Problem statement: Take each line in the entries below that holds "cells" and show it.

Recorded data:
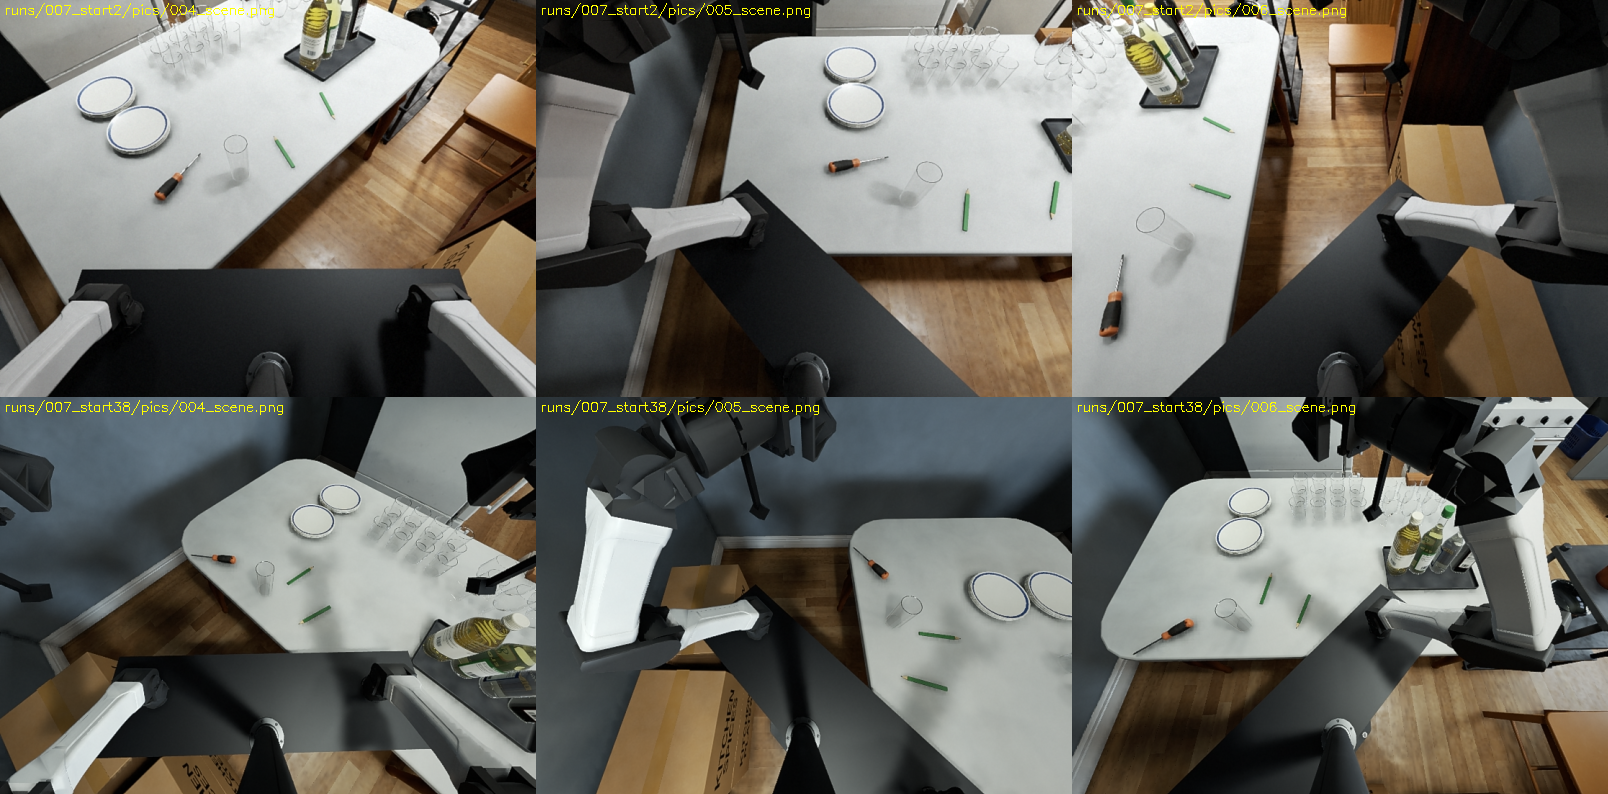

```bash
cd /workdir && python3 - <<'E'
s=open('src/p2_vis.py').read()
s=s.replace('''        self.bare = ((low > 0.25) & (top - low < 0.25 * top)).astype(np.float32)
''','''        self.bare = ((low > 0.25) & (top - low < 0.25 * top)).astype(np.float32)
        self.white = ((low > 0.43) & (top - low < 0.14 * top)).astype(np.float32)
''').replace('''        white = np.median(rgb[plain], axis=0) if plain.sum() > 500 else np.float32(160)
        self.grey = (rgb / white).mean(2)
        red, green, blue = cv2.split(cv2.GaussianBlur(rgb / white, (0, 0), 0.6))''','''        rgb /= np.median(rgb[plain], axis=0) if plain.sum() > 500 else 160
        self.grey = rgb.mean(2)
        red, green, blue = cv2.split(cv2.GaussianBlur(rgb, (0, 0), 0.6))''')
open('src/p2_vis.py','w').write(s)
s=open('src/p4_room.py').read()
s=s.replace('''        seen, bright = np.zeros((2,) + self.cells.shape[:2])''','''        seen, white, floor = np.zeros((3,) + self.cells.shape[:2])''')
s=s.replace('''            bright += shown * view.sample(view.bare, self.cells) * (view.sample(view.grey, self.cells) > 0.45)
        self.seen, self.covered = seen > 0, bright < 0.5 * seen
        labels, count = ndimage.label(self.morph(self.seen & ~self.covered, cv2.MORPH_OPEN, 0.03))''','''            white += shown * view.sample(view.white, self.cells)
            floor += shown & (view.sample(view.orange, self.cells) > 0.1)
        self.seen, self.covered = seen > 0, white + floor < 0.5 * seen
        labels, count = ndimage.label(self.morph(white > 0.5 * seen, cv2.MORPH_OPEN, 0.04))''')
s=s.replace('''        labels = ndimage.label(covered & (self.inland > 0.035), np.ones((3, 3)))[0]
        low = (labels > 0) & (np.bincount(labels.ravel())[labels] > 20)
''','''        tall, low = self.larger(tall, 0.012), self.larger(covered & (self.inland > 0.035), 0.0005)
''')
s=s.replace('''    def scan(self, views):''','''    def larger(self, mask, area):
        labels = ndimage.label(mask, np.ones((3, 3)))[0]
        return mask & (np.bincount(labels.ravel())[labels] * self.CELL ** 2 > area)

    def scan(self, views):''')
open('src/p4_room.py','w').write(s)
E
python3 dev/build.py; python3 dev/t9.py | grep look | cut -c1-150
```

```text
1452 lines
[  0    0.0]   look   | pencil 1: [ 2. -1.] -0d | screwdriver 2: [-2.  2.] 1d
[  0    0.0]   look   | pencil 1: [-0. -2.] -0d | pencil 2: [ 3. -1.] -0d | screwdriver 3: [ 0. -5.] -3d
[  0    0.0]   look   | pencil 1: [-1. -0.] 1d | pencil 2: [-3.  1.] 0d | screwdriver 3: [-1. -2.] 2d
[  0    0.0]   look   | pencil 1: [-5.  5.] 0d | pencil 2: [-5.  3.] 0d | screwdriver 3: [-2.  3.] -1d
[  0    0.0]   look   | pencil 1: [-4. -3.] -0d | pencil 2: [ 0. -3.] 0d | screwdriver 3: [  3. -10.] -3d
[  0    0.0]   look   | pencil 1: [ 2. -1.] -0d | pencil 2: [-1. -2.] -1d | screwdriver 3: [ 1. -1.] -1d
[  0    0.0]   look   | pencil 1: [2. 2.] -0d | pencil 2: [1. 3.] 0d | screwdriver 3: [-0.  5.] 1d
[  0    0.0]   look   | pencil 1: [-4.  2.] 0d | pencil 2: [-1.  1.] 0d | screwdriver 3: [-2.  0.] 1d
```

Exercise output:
s=s.replace('''        seen, bright = np.zeros((2,) + self.cells.shape[:2])''','''        seen, white, floor = np.zeros((3,) + self.cells.shape[:2])''')
s=s.replace('''            bright += shown * view.sample(view.bare, self.cells) * (view.sample(view.grey, self.cells) > 0.45)
        labels, count = ndimage.label(self.morph(self.seen & ~self.covered, cv2.MORPH_OPEN, 0.03))''','''            white += shown * view.sample(view.white, self.cells)
            floor += shown & (view.sample(view.orange, self.cells) > 0.1)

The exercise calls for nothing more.